演習問題
一、次の文章を読んで、あとの問に答えなさい。
付喪神(つくもがみ)とは、古くなった物に霊などが宿って生まれた妖怪です。室町時代の『付喪神絵巻』には、年末の大掃除の日に捨てられた古道具が悪さをする様子が描かれています。この絵巻物の初めに、「付喪神」という言葉が出てきます。
(A)、「つくもがみ」とはどういう意味なのでしょうか。「つくもがみ」という言葉は、平安時代の『伊勢物語』に書かれた和歌に見られます。百年(ももとせ)に一年(ひととせ)たらぬつくも髪われを恋ふらし面影(おもかげ)に見ゆ
「百年に一年たらぬ」というのは「九十九」のことです。「つくも髪」は、九十九歳になったおばあさんの白髪を意味しています。この和歌から言葉を借りて、古道具の妖怪が「つくもがみ」と呼ばれるようになったそうです。(B)、付喪神は「九十九(つくも)神」とも書かれます。
日本には、全てのものに神が宿るという「アニミズム」の考え方がありました。昔の人々は、海や山、風、雷、(C)道具にも神の姿を見てきました。あらゆるものを神としてまつり大切にしたのです。問、文中の(A)~(C)に入る語としてふさわしいものを次の中から選び、それぞれ記号で答えなさい。(同じものを二回以上使用しないこと)
ア だから イ しかし ウ ところで エ さらには
二、次の文章を読んで、あとの問に答えなさい。
石油は、私たちの生活を支える大切な資源です。燃料として使われるだけでなく、プラスチックや化学繊維などの原料にもなります。しかし、地球上でとれる石油には限りがあるので、(A)使いつくされる日が来るだろう、といわれています。(B)石油がなくなったら、私たちの生活はどうなるのでしょうか。
ところで、石油を燃やすと、地球温暖化の原因とされる二酸化炭素が発生します。これ以上地球が暖かくなると、南極の氷山などが溶けます。その結果、海水面が上昇して、陸地の一部が水中に沈んでしまいます。島国に住む私たち日本人にとって、地球温暖化は(C)無関係ではありません。問、文中の(A)~(C)に入る語としてふさわしいものを次の中から選び、それぞれ記号で答えなさい。(同じものを二回以上使用しないこと)
ア もし イ 決して ウ まるで エ きっと
一の解き方(接続語の穴埋め問題)
一では、空欄の前後の関係を確認しながら接続語を入れていきます。
(A)の前では付喪神の説明をしていて、後ろでは「つくもがみ」という言葉の意味に話題が変わっています。したがって、転換のウを入れます。

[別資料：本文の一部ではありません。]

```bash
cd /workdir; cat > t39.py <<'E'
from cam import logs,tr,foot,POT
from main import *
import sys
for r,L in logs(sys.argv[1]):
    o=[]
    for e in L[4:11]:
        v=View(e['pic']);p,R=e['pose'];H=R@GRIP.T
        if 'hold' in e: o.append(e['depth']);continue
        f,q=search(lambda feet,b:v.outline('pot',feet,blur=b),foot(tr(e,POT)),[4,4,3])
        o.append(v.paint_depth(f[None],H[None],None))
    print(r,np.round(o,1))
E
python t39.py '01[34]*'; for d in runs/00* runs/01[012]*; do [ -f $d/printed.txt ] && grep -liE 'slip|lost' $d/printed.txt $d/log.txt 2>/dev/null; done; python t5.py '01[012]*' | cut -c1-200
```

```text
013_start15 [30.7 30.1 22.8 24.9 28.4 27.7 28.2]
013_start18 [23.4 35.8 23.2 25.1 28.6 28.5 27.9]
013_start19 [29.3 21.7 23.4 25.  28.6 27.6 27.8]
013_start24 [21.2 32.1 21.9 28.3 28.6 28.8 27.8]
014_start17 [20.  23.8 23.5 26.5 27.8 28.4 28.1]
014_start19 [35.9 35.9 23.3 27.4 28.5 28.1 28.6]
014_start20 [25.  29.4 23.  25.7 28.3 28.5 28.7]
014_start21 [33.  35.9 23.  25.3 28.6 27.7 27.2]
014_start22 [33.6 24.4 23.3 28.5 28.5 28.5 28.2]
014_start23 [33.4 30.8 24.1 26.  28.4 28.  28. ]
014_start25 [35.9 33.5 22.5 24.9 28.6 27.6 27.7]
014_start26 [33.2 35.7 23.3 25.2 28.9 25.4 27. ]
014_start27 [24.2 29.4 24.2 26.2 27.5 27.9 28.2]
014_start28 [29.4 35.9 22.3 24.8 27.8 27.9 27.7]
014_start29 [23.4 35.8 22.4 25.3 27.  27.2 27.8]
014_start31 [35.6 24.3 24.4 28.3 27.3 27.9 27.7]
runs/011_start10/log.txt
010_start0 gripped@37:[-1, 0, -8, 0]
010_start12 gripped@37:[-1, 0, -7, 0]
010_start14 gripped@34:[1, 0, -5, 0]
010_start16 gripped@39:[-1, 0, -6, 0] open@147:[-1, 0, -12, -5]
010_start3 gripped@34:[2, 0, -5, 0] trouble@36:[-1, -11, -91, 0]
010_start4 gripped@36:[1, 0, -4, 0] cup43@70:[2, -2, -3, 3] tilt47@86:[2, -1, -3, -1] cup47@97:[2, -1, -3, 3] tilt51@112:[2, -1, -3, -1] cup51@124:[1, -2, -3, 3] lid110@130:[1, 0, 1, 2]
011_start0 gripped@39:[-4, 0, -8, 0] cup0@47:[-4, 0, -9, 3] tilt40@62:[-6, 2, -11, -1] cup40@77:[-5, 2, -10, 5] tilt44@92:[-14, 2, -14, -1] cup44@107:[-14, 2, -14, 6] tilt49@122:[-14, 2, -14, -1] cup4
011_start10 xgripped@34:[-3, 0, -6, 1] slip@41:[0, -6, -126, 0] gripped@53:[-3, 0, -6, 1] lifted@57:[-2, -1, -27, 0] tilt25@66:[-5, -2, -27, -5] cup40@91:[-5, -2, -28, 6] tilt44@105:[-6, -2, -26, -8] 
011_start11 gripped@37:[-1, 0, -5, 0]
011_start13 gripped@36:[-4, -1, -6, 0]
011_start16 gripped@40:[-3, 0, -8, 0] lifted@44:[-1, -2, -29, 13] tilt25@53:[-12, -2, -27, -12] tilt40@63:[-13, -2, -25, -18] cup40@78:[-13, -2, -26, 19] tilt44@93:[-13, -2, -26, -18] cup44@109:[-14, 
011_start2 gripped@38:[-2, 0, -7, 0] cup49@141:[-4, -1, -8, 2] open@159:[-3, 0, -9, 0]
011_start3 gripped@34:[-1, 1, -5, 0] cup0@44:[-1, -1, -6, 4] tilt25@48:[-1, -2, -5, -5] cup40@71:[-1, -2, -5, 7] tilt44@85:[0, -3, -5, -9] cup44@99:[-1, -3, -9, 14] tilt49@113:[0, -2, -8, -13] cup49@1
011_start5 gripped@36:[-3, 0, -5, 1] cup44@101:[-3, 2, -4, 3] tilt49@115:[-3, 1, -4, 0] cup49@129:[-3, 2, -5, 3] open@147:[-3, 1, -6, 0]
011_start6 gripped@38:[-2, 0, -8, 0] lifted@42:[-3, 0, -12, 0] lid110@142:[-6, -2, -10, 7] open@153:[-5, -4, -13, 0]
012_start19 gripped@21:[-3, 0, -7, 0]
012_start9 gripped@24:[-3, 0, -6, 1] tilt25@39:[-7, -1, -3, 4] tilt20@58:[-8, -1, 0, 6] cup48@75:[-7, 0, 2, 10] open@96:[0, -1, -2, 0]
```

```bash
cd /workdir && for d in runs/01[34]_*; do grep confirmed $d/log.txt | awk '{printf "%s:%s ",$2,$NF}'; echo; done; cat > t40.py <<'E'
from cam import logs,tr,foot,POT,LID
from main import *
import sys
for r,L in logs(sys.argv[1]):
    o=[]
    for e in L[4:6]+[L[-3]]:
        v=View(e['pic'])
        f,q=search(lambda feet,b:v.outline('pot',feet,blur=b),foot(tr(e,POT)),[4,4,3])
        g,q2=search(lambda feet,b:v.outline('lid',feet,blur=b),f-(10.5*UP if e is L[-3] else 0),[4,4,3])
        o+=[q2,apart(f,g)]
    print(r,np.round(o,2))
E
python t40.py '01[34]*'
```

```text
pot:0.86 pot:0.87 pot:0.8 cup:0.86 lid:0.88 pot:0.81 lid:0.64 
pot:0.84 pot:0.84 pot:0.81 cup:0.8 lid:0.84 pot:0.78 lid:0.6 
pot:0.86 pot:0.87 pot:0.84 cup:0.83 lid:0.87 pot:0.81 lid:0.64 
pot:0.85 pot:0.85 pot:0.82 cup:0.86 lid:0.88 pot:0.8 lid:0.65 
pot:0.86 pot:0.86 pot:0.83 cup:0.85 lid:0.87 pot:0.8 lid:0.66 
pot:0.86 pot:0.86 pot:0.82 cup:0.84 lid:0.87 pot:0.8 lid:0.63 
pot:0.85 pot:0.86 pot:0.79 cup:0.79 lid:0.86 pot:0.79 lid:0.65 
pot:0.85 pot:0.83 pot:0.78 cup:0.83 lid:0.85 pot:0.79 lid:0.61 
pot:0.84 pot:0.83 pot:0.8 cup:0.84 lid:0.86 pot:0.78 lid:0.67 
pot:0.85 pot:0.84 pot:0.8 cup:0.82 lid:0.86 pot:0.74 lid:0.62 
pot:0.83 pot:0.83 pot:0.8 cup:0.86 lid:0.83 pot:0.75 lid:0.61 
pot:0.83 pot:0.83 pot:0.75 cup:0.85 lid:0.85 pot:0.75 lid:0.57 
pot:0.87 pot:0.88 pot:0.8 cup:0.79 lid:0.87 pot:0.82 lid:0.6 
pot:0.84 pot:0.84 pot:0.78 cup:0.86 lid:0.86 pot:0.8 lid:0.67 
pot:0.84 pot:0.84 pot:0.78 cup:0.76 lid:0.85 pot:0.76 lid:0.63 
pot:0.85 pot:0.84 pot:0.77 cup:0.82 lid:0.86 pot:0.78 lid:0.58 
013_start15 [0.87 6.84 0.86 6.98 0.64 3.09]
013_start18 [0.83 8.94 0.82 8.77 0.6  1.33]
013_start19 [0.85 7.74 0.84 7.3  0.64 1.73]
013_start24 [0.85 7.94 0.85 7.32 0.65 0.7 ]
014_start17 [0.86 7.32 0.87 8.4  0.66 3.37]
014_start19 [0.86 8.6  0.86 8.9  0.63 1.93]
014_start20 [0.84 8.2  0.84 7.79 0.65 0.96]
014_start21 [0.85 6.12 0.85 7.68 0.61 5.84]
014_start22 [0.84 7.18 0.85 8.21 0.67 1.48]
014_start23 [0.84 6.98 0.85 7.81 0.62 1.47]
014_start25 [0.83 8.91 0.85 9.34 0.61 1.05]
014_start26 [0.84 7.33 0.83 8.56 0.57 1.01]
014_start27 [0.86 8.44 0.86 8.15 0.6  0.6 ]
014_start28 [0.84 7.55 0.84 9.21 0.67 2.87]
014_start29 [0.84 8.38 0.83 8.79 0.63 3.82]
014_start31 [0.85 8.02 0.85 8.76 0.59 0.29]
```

(B)の前後は、「九十九歳になったおばあさんの白髪」という意味を借りて「古道具の妖怪が『つくもがみ』と呼ばれるようになった」こと(理由)と、「付喪神は『九十九(つくも)神』とも書かれ」ること(帰結)です。したがって、順接のアを入れます。
(C)の前後で「海」「山」「風」「雷」「道具」が並んでいるだけなので、並列のエを入れます。
以上より、(A)はウ、(B)はア、(C)はエとなります。
二の解き方(副詞の呼応の穴埋め問題)
二で空欄に入れるべき語群は、どれも副詞の呼応を考える必要があります。
(A)には、後ろの「~だろう」から、エを入れます(きっと~だろう)。
(B)には、後ろの「~たら」から、アを入れます(もし~たら)。
(C)には、後ろの「~ありません」から、イを入れます(決して~ない)。
以上より、(A)はエ、(B)はア、(C)はイとなります。
ちなみに、ウの「まるで」は「まるで~ようだ」(比喩)です。